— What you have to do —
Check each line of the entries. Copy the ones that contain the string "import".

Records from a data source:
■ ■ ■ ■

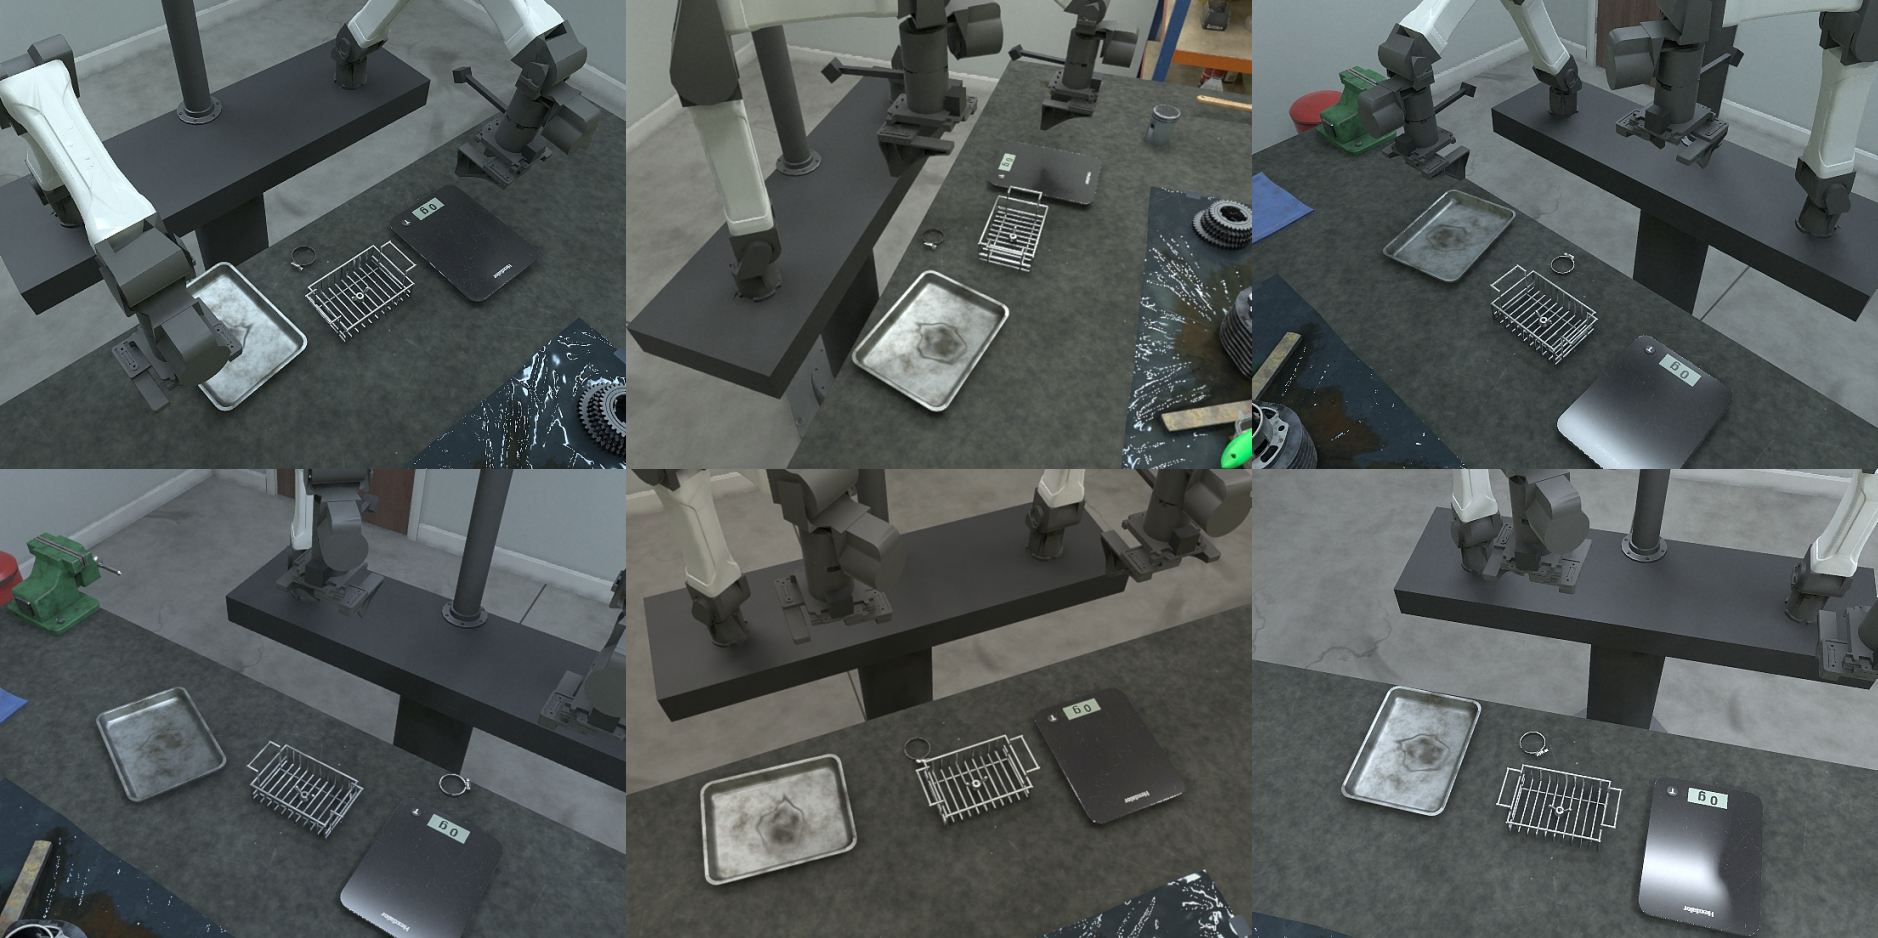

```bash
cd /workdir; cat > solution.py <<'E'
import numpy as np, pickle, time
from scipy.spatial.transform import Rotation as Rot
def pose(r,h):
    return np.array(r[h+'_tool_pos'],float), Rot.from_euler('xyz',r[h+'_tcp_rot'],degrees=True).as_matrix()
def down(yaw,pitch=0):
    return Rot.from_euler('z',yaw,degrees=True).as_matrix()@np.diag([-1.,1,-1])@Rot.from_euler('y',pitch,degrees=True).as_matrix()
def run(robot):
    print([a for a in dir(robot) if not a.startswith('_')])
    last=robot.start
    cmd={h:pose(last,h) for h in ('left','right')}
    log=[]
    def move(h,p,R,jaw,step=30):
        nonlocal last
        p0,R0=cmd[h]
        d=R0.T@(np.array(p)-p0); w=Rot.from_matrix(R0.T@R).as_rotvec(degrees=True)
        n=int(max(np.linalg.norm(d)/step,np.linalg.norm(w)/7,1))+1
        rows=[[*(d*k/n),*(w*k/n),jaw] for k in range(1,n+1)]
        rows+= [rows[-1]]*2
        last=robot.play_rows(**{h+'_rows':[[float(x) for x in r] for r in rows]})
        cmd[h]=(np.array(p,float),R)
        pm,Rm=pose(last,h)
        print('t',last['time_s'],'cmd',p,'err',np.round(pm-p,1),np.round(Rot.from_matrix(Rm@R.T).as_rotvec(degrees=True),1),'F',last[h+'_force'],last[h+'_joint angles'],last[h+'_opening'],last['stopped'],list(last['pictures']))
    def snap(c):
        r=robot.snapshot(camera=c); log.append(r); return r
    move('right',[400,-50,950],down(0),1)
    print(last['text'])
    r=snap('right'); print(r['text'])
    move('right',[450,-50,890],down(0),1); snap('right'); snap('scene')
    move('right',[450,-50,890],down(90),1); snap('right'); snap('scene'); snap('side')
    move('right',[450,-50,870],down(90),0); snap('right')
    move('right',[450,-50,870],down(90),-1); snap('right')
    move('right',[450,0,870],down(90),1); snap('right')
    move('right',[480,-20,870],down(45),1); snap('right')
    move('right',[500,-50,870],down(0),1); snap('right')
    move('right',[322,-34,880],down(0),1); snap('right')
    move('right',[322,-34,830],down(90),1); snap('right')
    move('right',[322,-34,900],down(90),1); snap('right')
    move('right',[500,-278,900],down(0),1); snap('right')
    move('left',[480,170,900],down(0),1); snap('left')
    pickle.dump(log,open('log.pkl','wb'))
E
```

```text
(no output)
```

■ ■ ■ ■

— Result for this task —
import numpy as np, pickle, time
from scipy.spatial.transform import Rotation as Rot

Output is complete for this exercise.